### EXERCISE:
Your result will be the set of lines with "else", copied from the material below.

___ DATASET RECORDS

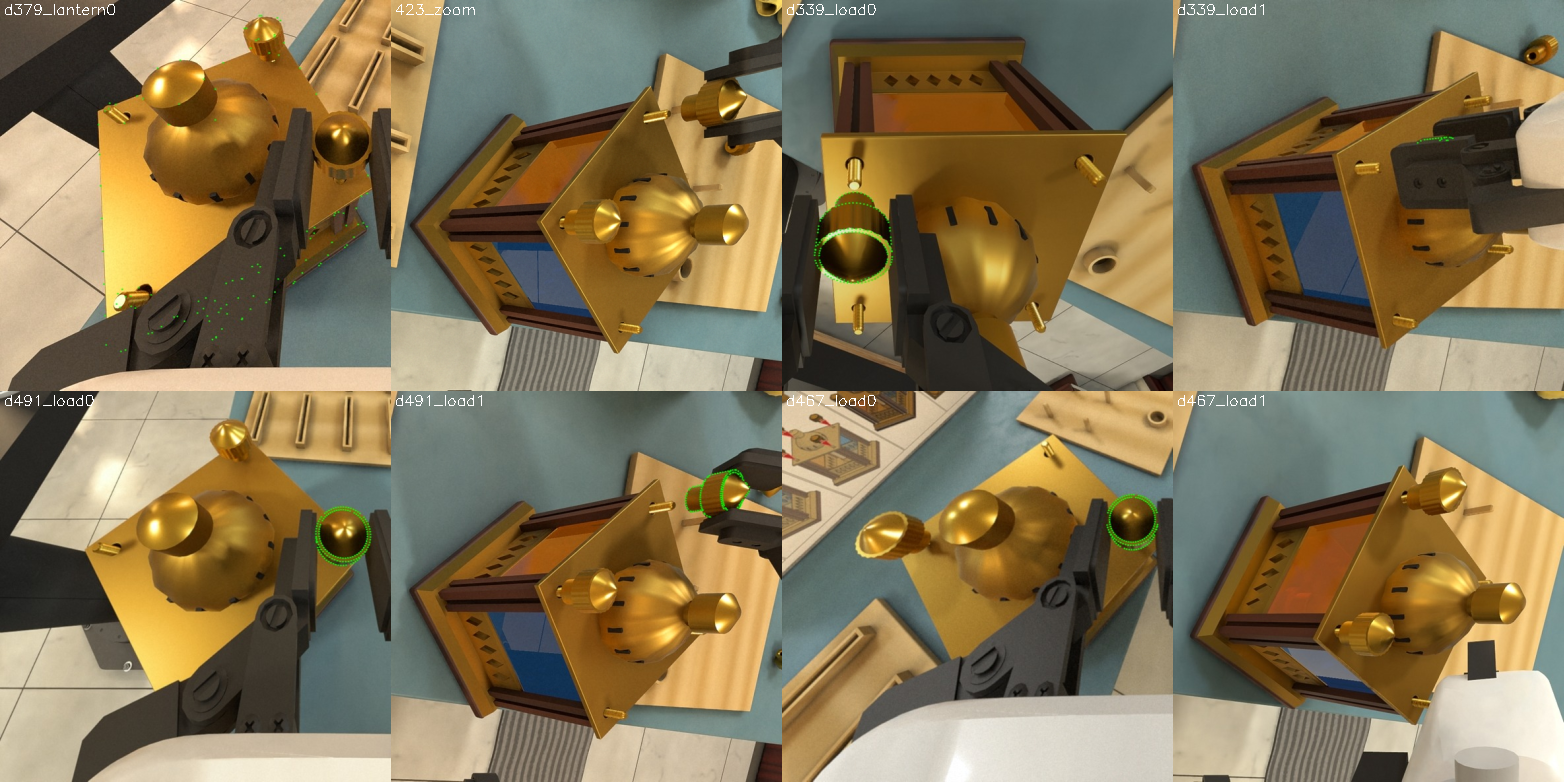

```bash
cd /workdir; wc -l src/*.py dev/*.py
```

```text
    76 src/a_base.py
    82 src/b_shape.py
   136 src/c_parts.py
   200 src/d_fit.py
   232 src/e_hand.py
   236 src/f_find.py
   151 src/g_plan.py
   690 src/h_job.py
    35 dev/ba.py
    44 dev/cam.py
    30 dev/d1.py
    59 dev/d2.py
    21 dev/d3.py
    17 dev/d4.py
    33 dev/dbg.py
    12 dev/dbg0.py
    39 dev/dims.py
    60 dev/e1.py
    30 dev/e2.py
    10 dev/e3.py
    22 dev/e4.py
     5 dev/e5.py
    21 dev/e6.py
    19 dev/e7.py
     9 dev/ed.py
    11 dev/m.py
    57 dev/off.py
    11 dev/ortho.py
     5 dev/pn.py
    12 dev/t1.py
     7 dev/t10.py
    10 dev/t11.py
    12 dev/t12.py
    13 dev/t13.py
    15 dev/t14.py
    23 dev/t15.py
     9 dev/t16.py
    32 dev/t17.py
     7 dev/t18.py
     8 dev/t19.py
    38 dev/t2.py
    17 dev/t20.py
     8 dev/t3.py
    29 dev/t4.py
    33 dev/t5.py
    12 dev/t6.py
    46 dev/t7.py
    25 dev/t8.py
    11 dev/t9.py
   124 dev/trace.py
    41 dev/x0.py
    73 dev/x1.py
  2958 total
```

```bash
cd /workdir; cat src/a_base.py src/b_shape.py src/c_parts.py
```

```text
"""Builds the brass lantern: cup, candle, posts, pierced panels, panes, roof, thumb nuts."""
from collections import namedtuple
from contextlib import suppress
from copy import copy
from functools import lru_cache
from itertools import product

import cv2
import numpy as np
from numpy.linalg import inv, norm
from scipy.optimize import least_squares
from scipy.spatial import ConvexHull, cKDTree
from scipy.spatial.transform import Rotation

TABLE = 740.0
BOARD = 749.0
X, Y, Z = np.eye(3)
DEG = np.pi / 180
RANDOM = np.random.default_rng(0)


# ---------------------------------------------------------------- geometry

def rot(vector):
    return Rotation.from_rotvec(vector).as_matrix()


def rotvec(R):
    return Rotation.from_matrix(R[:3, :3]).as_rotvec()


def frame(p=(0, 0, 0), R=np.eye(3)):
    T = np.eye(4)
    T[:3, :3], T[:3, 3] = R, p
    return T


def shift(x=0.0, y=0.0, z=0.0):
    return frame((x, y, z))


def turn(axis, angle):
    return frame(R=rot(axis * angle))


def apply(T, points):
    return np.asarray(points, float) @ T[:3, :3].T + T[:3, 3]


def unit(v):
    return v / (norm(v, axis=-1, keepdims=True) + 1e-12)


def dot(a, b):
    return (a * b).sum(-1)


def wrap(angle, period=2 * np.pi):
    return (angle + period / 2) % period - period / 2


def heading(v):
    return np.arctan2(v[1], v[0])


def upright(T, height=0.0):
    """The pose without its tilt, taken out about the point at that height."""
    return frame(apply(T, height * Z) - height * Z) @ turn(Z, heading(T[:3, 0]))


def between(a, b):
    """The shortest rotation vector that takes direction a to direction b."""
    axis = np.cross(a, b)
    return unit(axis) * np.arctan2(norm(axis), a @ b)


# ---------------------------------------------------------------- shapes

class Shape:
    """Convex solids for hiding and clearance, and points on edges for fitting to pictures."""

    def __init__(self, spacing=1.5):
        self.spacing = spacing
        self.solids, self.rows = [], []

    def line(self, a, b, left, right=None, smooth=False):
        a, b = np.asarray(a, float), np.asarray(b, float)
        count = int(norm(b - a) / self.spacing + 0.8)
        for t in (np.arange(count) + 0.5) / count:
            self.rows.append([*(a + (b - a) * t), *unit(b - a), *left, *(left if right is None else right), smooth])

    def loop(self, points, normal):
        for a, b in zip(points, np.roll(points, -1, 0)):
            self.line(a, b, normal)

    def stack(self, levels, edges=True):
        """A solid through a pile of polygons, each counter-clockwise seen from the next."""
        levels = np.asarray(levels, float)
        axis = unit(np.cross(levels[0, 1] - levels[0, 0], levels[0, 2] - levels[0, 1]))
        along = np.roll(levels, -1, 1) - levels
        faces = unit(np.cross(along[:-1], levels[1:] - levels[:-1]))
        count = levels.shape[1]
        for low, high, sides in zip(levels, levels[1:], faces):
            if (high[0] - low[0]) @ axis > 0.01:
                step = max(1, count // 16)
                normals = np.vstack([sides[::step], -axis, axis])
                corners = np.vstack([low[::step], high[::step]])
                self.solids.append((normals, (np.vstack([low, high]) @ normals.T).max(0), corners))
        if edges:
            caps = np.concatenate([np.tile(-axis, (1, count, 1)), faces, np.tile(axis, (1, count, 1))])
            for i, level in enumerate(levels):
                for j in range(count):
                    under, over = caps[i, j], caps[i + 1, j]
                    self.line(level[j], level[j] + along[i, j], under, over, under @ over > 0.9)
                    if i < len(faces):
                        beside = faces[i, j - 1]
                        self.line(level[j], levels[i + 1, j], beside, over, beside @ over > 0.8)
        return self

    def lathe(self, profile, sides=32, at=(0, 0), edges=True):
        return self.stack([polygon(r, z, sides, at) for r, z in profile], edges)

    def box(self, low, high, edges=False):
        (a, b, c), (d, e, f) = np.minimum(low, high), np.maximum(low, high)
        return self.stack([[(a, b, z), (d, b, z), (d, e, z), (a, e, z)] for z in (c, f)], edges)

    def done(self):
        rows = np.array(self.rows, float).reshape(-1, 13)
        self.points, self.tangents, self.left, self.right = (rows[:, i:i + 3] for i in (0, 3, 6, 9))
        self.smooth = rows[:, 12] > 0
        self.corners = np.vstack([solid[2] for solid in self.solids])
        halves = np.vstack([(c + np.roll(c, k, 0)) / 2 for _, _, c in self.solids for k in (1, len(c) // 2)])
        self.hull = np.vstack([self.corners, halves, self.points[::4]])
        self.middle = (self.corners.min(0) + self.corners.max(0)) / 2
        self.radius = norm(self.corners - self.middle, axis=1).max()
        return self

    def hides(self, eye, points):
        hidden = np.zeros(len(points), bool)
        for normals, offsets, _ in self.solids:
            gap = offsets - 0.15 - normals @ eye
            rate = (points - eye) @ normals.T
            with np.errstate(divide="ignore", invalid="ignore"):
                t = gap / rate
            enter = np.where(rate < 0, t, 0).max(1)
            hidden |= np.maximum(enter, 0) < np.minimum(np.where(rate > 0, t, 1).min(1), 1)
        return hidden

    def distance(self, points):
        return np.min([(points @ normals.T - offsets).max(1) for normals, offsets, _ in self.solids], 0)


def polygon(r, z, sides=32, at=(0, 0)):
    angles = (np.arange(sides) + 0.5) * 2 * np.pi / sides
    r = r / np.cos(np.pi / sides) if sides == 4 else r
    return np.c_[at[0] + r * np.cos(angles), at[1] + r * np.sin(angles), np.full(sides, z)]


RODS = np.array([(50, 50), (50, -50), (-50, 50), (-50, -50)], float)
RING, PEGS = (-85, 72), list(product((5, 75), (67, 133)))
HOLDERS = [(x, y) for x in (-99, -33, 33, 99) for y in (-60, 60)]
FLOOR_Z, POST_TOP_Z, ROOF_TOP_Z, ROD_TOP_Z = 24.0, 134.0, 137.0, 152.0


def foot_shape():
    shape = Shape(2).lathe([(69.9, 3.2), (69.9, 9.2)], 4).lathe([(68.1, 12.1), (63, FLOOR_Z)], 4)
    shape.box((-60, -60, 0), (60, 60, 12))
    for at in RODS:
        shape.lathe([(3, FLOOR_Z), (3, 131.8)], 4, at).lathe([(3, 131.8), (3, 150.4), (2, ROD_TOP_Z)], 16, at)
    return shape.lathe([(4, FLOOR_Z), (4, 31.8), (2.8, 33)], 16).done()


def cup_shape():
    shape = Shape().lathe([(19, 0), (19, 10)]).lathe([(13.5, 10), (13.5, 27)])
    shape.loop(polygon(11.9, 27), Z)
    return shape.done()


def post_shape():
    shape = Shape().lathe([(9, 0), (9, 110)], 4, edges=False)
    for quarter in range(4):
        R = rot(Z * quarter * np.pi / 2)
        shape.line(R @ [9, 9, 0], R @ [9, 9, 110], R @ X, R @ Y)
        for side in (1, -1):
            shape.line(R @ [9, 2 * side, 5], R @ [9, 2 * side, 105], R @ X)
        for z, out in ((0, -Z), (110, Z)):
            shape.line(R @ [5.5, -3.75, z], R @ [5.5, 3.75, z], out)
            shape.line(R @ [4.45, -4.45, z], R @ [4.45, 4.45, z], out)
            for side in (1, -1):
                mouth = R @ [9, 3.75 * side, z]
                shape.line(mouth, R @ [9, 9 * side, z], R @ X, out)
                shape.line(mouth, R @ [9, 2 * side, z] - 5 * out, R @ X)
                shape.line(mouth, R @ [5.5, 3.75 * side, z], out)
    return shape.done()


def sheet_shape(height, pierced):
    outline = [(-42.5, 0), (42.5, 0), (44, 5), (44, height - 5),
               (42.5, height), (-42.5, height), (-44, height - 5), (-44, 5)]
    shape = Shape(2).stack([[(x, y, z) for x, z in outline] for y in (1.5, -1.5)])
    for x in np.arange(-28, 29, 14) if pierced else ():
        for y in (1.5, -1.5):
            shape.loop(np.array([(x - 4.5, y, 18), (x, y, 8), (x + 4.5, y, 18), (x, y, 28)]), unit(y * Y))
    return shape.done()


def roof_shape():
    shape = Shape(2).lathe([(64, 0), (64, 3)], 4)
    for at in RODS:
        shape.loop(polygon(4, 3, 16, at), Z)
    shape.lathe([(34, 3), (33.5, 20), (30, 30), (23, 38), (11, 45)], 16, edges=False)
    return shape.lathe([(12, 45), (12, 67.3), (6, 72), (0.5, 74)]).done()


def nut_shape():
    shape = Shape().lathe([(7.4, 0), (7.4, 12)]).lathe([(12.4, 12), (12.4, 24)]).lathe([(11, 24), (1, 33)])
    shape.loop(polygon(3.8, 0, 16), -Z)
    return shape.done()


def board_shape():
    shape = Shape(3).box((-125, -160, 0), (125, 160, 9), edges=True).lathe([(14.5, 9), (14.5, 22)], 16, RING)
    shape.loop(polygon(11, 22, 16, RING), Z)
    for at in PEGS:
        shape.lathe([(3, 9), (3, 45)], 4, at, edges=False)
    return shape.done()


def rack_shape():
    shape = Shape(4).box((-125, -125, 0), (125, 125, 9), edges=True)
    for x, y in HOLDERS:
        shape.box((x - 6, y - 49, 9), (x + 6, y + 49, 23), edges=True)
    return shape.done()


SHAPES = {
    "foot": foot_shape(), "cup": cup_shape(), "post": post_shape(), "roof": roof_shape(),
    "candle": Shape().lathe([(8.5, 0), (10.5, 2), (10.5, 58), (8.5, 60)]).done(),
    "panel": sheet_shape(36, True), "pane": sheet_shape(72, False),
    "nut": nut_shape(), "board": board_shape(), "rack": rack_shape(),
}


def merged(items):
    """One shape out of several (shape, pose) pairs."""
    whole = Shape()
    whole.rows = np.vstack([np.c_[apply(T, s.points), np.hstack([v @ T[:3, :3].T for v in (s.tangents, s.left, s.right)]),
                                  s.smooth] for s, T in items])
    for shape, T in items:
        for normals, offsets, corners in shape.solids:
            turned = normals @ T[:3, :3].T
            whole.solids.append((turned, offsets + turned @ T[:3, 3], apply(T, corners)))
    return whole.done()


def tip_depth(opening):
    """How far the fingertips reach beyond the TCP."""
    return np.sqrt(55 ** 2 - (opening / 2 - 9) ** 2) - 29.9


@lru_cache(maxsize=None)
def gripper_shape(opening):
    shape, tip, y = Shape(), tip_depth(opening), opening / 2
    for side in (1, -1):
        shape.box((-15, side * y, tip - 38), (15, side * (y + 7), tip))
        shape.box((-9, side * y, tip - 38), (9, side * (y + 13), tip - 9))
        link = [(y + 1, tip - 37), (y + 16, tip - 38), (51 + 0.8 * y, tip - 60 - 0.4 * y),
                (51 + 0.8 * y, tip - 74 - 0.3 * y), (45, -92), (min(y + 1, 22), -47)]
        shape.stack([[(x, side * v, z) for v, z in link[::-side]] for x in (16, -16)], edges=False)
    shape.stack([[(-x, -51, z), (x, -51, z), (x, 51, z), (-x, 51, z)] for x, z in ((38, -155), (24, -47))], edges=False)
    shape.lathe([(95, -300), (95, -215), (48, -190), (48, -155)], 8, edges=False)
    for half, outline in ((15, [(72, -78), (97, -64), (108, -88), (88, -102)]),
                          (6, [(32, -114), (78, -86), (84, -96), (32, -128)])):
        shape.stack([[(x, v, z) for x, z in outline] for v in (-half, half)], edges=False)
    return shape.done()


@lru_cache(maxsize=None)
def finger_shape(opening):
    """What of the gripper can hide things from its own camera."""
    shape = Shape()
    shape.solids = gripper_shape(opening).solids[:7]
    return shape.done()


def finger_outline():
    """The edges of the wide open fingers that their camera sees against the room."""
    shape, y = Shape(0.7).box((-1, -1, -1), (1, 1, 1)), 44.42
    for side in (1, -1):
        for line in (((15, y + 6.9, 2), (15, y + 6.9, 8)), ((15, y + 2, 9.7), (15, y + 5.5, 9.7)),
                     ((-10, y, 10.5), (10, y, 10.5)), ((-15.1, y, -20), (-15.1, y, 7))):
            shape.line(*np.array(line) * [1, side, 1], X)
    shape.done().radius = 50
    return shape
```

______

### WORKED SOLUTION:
            self.rows.append([*(a + (b - a) * t), *unit(b - a), *left, *(left if right is None else right), smooth])
    r = r / np.cos(np.pi / sides) if sides == 4 else r
    for x in np.arange(-28, 29, 14) if pierced else ():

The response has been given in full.